The nozzles connected to coiled lengths of aluminum tubing known as
"pigtails" (originally one-half inch (1.27 centimeters) in
diameter but later larger), which in turn connected to stainless steel
crossheaders. Devices known as
"Parker fittings"a
connected the pigtails to the crossheaders.
The crossheaders [originally 39 sections of four-inch- (10.16‑centimeter‑)
diameter pipes] served to break down the huge water supply entering the
reactor building's valve pit via two 36-inch- (91.44‑centimeters‑)
diameter headers, then two 36-inch (91.44 centimeters) risers.[xxiv]
Test holes extended from the right side of each Hanford pile for the
irradiation of experiments and special samples.
Horizontal channels for control rods (HCRs) entered from the left side
of each reactor, and vertical channels for safety rods (VSRs) entered from the
top. The control and safety
systems functioned simply to absorb neutrons, thus slowing and eventually
stopping the controlled chain reaction of neutron exchange between the uranium
fuel elements.
The early Hanford reactors also were equipped with various safety and
control instruments that measured temperature, pressure, moisture, neutron
fluxb
and (radio)activity levels in the byproducts of the fission reaction.
Because no one instrument had enough range to measure neutron flux all
the way from shutdown (background) levels to the approximately
1,000,000,000,000 (1 trillion) times background levels experienced during
operations, each reactor was fitted with sub-critical, mid-range and full
power flux instrumentation.[xxv]
2.1.3 Operation
of the Single-Pass Reactors
During actual operations, raw water was pumped from the Columbia River
by pumphouses (known as 181 Buildings) located at and partially in the river.
From there, water for the earliest reactors was pumped to the 182
Buildings, which routed much of the water to the 183 Buildings for chemical
treatment, settling, flocculation and filtration.
A small portion of the water proceeded directly from the 182 Buildings
through large concrete pipes to the Hanford's 200 Areas [located 6 to 8 miles
(9.66 to 12.87 kilometers) away] for treatment and use there in chemical
separations and other operations.
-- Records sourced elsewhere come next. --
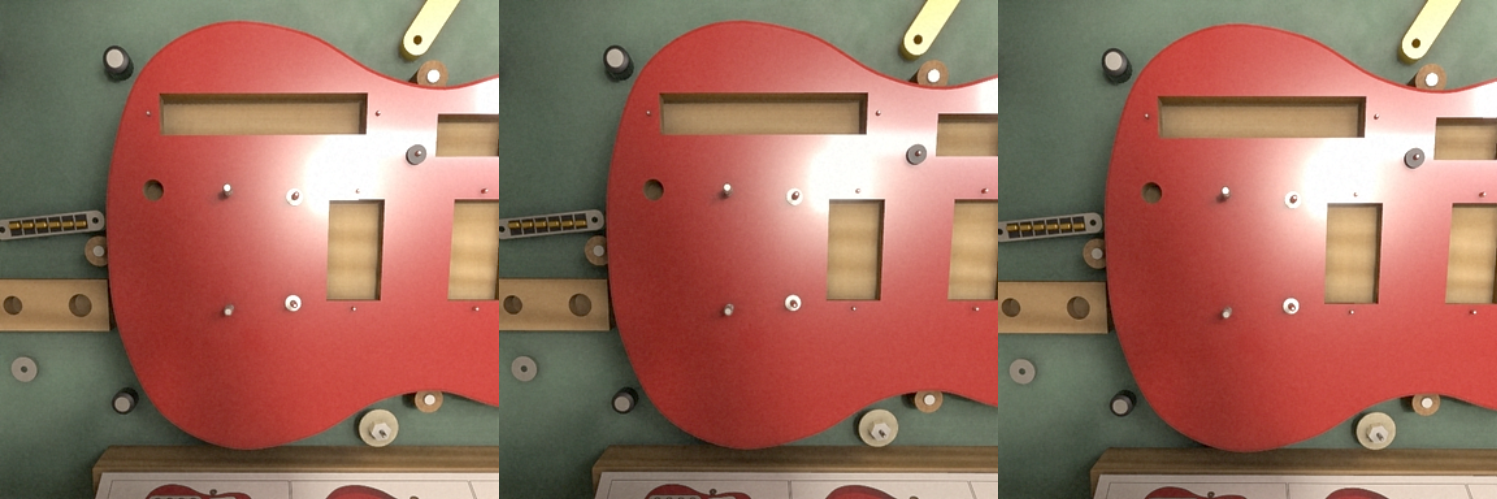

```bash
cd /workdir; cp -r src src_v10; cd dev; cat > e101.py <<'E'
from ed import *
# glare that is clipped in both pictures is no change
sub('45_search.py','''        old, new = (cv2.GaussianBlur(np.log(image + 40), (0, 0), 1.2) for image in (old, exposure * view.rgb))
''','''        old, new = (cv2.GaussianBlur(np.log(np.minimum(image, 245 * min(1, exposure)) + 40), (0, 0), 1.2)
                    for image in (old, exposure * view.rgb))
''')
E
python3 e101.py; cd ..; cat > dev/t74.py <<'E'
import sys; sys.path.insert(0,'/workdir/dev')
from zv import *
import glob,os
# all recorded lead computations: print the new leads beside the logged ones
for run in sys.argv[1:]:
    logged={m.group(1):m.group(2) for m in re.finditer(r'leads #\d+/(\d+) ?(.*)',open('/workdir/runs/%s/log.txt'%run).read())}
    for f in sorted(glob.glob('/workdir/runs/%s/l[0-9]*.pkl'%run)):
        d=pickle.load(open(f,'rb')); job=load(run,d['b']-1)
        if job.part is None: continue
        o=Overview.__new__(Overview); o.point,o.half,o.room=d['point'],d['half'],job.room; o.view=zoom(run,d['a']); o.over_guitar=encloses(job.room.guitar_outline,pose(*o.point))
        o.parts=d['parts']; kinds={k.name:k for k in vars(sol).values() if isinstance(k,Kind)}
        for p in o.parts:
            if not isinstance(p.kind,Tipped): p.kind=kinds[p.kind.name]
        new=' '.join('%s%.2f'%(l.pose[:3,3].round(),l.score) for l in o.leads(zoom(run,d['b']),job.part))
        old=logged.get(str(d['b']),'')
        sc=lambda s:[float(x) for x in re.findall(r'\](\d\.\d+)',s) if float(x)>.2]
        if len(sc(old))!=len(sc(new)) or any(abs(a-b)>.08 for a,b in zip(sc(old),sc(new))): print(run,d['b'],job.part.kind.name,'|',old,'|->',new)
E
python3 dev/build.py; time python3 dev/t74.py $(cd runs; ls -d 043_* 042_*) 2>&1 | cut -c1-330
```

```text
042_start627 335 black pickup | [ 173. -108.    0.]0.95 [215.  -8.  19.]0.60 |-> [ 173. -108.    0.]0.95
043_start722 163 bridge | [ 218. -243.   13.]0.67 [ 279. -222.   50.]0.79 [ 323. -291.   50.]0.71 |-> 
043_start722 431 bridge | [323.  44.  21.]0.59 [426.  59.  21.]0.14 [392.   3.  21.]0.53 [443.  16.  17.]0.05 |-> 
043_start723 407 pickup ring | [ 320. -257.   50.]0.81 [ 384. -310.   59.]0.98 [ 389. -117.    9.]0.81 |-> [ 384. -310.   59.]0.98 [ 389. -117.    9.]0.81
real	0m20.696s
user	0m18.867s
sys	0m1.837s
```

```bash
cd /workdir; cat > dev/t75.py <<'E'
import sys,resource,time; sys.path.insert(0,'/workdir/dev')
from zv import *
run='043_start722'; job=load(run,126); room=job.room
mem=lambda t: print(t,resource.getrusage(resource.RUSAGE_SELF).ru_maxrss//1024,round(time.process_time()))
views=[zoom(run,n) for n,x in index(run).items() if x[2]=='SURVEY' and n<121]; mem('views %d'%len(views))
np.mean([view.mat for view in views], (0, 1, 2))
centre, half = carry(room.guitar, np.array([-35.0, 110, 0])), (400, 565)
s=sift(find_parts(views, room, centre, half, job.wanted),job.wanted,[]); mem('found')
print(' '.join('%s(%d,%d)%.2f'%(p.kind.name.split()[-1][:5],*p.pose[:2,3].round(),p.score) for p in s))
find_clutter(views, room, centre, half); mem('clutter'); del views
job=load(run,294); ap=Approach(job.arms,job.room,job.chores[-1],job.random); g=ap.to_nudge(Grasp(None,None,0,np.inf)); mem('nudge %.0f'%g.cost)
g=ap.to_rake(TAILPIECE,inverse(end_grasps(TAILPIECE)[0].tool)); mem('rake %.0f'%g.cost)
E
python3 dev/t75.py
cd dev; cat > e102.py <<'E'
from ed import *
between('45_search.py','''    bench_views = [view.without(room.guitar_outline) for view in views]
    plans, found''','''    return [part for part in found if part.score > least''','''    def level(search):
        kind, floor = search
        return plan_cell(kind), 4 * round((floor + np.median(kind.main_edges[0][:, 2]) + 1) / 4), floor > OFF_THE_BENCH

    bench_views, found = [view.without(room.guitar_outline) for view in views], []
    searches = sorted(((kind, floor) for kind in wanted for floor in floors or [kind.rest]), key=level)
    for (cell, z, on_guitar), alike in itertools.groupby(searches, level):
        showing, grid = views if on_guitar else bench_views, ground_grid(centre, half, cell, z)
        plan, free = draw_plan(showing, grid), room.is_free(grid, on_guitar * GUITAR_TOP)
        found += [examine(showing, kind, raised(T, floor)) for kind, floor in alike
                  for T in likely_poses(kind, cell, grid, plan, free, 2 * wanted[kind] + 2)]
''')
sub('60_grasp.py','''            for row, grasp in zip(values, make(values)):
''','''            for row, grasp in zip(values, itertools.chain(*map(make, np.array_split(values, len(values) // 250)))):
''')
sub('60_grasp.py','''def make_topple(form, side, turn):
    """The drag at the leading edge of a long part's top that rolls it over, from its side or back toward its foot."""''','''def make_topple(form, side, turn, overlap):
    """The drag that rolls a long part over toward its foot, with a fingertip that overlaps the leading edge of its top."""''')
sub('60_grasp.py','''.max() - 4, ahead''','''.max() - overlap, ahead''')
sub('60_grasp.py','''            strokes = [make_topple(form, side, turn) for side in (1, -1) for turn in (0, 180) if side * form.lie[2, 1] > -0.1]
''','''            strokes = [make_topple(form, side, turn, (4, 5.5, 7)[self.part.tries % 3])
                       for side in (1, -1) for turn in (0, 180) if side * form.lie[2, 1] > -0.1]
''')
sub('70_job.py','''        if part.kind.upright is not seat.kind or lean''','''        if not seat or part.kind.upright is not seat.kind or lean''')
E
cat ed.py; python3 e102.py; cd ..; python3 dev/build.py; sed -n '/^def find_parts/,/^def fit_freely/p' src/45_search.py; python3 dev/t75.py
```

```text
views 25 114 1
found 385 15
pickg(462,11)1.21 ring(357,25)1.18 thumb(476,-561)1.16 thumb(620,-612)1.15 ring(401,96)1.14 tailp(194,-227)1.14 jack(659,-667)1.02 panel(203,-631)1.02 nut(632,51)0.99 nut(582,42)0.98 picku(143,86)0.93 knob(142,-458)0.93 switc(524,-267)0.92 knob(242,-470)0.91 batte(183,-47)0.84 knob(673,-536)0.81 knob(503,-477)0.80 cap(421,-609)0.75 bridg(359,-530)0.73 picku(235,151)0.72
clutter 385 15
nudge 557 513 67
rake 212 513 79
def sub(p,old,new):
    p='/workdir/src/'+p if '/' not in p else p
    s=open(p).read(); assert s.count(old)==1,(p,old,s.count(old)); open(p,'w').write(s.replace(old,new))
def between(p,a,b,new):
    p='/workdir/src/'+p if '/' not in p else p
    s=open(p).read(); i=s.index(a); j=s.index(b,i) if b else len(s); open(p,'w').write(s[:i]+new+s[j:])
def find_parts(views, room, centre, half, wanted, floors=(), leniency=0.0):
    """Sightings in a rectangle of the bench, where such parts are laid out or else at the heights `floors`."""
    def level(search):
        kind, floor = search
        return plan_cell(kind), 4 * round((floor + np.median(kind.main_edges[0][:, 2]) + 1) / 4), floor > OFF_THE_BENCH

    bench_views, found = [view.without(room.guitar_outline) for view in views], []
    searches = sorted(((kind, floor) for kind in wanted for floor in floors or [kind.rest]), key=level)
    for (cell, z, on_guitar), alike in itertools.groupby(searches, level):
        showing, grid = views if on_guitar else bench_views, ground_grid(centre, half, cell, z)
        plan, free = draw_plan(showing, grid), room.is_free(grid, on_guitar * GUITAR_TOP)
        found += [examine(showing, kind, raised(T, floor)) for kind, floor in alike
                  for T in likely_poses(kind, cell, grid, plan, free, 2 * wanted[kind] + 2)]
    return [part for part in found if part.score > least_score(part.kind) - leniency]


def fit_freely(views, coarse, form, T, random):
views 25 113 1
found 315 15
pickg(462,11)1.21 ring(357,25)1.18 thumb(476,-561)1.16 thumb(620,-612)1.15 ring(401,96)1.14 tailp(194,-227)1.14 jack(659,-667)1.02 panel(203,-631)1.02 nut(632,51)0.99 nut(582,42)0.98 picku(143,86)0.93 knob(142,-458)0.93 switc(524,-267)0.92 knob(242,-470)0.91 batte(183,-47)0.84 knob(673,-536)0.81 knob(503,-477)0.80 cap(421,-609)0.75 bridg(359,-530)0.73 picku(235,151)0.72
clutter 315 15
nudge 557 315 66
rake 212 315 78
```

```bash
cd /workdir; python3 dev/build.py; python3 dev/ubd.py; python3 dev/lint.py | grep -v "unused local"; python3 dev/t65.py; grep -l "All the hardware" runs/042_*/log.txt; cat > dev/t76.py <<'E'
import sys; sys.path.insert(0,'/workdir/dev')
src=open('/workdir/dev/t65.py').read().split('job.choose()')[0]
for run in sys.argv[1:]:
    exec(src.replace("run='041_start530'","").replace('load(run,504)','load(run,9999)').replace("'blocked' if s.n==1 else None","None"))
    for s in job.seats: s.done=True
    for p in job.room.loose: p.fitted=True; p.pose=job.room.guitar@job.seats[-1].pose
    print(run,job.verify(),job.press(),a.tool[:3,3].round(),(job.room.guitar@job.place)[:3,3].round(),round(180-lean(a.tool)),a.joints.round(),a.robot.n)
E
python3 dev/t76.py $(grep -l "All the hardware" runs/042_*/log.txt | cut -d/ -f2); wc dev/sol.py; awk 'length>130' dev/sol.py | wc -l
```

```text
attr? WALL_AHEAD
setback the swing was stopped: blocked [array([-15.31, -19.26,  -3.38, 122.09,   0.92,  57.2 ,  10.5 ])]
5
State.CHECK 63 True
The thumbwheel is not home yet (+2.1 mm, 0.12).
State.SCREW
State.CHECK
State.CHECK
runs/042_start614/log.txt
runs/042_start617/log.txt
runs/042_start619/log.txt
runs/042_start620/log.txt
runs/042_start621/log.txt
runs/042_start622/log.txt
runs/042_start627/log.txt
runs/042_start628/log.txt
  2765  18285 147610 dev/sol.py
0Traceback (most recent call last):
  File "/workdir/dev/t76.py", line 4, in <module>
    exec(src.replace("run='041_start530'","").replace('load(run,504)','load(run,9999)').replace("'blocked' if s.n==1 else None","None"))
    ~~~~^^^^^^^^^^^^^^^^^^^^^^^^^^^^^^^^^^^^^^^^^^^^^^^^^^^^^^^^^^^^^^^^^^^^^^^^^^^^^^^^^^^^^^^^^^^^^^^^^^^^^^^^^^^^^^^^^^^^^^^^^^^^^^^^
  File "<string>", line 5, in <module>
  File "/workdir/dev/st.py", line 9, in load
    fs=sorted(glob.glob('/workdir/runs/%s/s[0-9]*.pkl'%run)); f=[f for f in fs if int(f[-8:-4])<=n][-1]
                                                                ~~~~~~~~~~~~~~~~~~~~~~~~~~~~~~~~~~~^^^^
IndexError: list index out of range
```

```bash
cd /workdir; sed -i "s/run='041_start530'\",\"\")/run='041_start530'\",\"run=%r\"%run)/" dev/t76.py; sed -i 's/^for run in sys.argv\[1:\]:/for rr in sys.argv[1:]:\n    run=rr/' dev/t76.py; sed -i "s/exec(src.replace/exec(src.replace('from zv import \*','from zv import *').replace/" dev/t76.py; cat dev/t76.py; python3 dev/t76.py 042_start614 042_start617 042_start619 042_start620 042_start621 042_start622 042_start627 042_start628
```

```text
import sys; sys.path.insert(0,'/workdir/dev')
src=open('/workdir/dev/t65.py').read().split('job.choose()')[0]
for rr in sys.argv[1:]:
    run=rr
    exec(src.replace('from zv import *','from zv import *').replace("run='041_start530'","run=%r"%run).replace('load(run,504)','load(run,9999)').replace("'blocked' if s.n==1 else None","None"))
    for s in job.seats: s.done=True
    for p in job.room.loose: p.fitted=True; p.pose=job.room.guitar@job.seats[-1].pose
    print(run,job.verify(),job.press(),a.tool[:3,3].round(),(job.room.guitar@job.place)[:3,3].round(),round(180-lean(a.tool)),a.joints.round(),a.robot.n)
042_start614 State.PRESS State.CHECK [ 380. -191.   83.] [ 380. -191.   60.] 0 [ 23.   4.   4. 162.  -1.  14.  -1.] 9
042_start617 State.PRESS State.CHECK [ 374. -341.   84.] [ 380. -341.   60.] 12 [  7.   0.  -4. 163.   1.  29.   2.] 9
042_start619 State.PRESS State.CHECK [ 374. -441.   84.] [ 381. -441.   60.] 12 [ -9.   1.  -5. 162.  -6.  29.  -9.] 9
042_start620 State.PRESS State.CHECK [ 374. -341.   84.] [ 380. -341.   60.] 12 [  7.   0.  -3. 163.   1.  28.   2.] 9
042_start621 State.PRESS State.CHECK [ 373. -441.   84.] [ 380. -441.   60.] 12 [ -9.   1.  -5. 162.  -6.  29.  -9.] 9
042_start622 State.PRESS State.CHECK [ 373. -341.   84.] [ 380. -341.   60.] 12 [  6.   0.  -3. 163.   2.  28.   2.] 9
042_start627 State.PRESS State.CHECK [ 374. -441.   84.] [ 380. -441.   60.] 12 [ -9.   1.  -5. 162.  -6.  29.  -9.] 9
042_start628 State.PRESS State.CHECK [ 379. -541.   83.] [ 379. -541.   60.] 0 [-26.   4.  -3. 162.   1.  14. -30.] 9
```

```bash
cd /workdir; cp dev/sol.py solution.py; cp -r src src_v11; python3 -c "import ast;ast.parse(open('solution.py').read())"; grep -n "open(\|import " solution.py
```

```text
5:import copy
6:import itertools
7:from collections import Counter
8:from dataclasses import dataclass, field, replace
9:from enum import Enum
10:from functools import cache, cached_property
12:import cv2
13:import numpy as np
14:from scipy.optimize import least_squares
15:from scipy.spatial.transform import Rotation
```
From
the 183 Buildings, Hanford's reactor process water was pumped to the 190
Buildings and stored in huge "clearwells" ready for pile use.
In the 190 buildings, sodium dichromate was added to the water to
prevent corrosion of pile process tubes.
The 190 Buildings then supplied the reactors themselves as needed.
Some of the earliest HEW reactor influent systems also contained 185
Buildings for dearation, and 186 Buildings for refrigeration of coolant water.
However, these functions were found to be unnecessary and the 185 and
186 Buildings were diverted to other uses.
At HEW's earliest reactors, each process tube usually was charged with
32 U fuel elements, along with a few dummy slugs in various configurations
(either solid or perforated and hollow) at each end of the process channel.
Many fuel configurations could be used to achieve various desired flux
patterns across the reactor lattice.
2.1.4 Change
and Experimentation in Production Process
The history of Hanford's single-pass reactor operations is one of
constant change and experimentation. Many
questions puzzled and intrigued early Hanford scientists.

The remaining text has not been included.